Erica, I'm not sure if you're still monitoring this thread but I just found this site and reading through your post got me thinking about a few things...
there is no going back once they cross that line with you(or any CMT)...
...attraction is just that, an attraction- who's magnetic polarity will not change unless acted upon by some other force. someone so bold as to disrespect our profession by assuming the falsely hyped stereotype(prostitution) about Massage Therapists in the new pop culture and act upon it, will continue to do so until the reward for that behavior is no longer reinforced. good for you in standing your ground and thank you.
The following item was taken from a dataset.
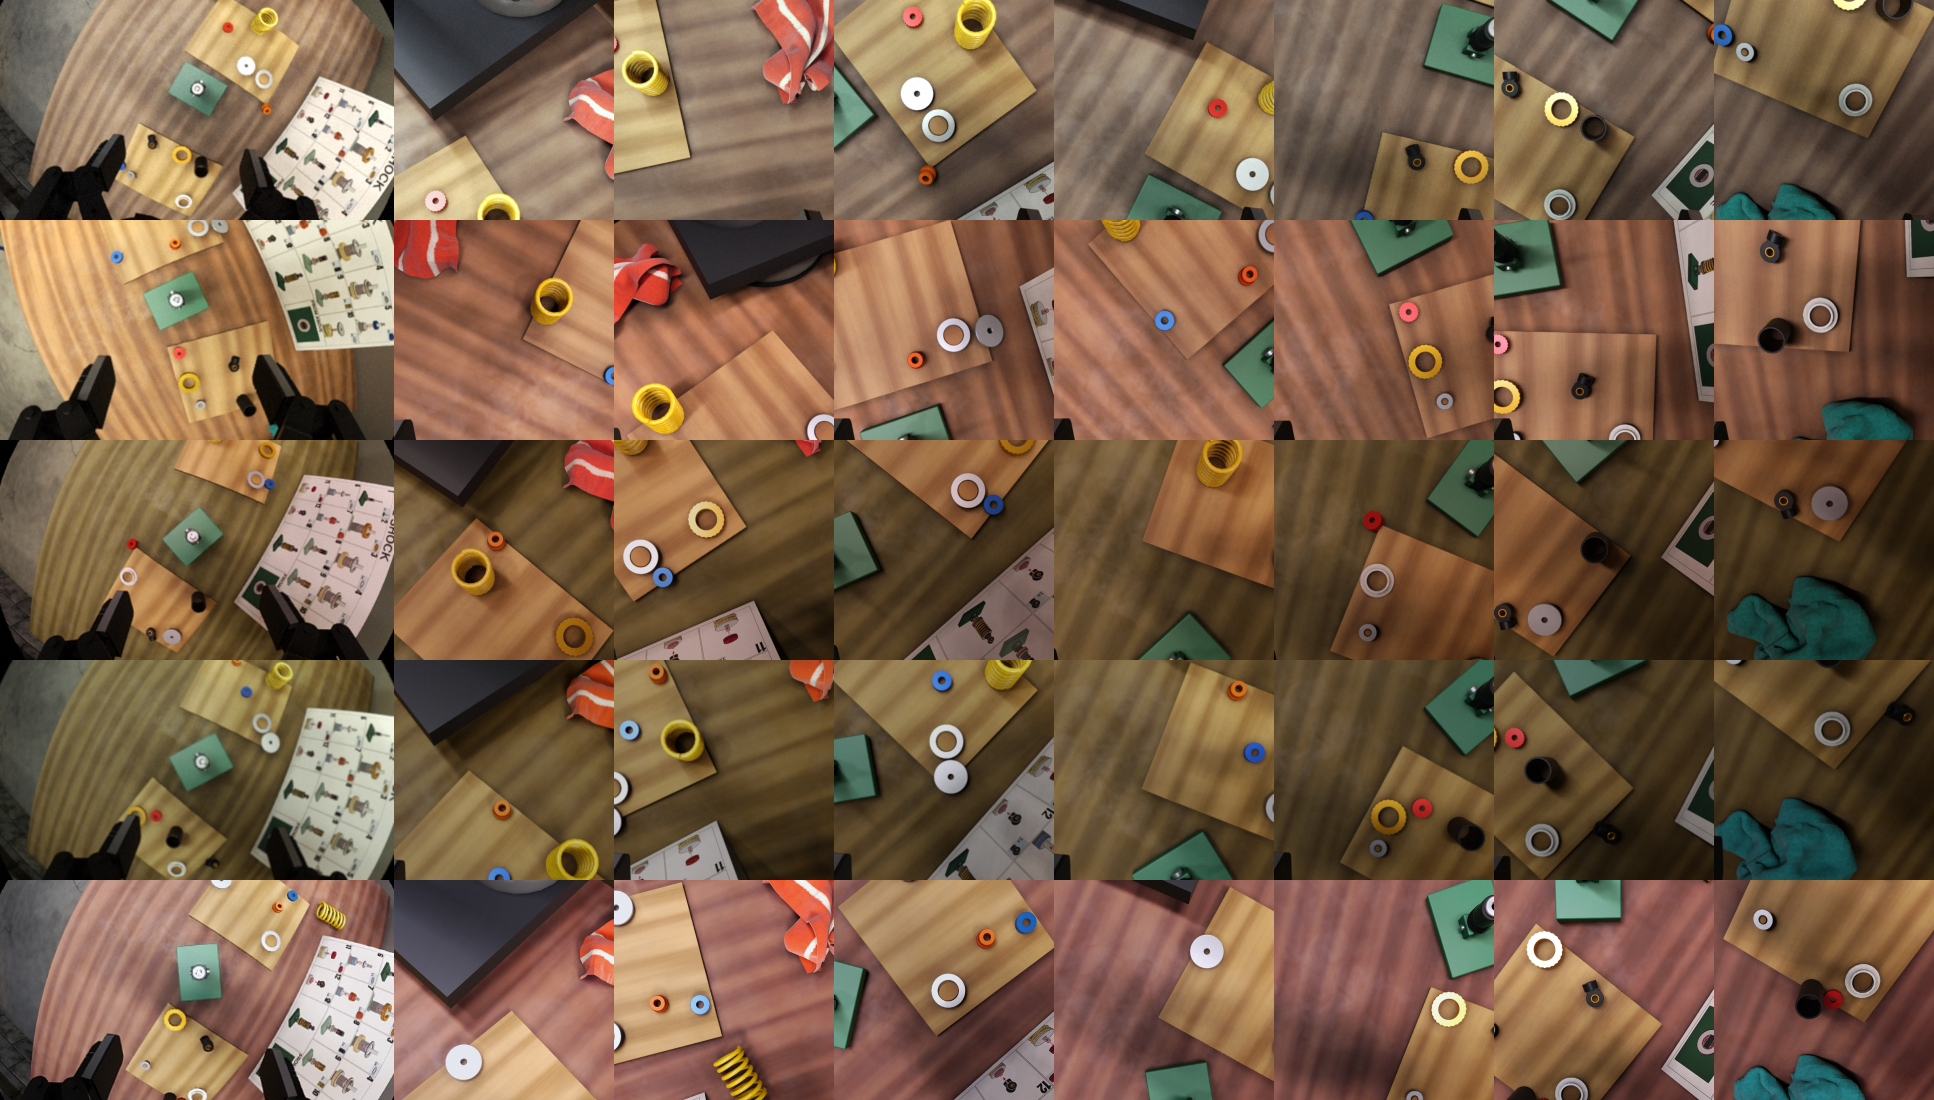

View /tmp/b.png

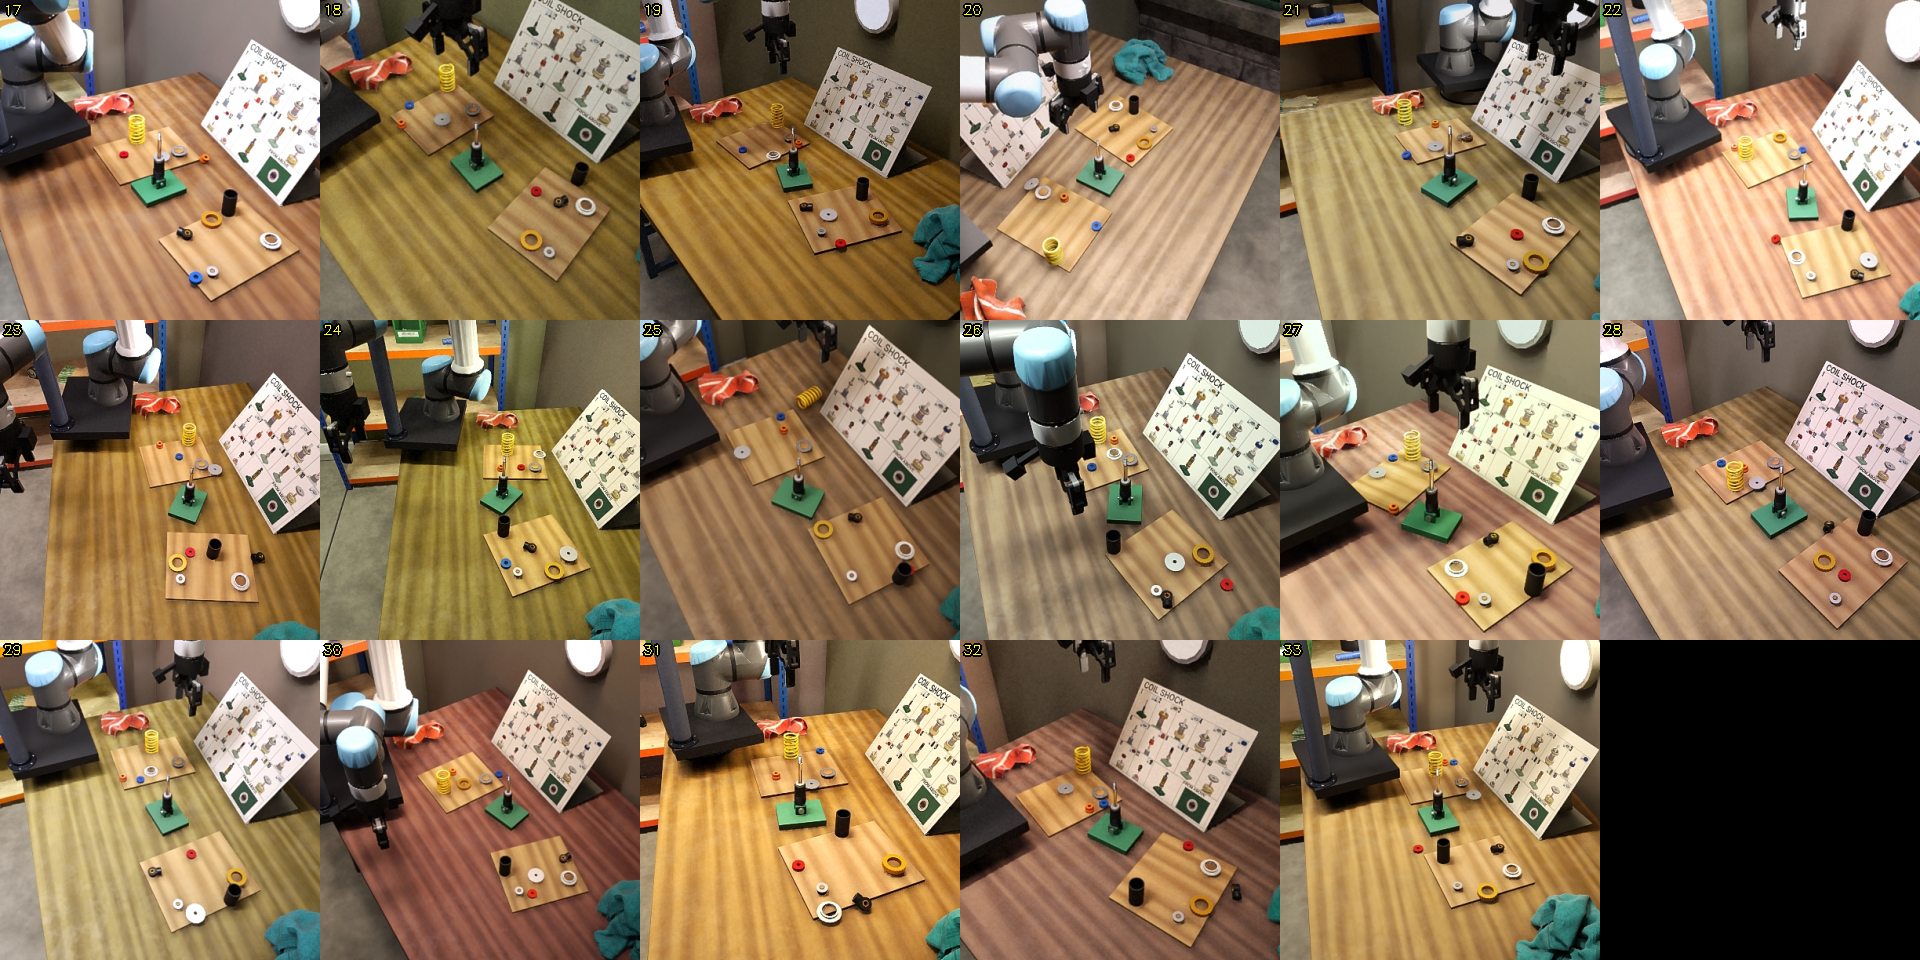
I believe if you continue a disrespected and cheapened professional relationship it remains cheapened and you might as well charge less for it and call it something else... so now, there is one more person in the world who will see differently and respect the role of the Massage Therapist in society and perhaps, even, will direct others in the course of normal conversation to do the same.
my main employment is totally unrelated to the MT field so I was always picky in to whom, or how I introduced myself as a CMT in my personal or business relationships. some acquaintances in some circumstances may get mixed messages in the how and why you are advertising to them...
... that made me wonder about your situation. when 'Dan' first approached you, did he maybe get the idea in yoga class that you were single and 'looking'? and just approaching you after class to make a pass at you? the (otherwise professional on your part) invitation to your 'private massage studio' might sound like something completely different to some young buck with 'mad cows disease'... and hence the 'Super Best Friends Discount' after the first session, 'my place for yoga' after the second session, etc...
you mentioned that the floor or apartment building? where your studio is/was located was unoccupied at that time when the incident occurred...
the type of your practice and location may dictate a few extra steps on your part to command the respect of a more clinical therapeutic massage office setting with multiple practitioners and office personnel running around during daylight business hours.
I don't think 'Dan the Man' should refrain from receiving professional massage altogether, but rather, should go get more massages from therapists like you Erica, with that good strong work ethic that gets offended by unwarranted solicitation... that should be all he needs to get over his boundary issues between personal/sexual touch and the Therapeutic Touch practiced by us.
as for me, if someone makes a sexual attraction known, its over. period. refer out. that also includes myself; I usually have the restraint of a shaolin monk, but if ever even just my thoughts were to wander towards the 'other side'... our professional relationship is over and I'd be obligated to refer out.
there are plenty of other good Massage Therapists out there willing to help- I'm one of them...
CJ
nothing wrong with what you did. it takes professional courage and courtesy to do what you did. this is exactly what we advise when we are asked by new massage therapists. the key is professional tone and a cordial demeanor/relationship if you run into the individual.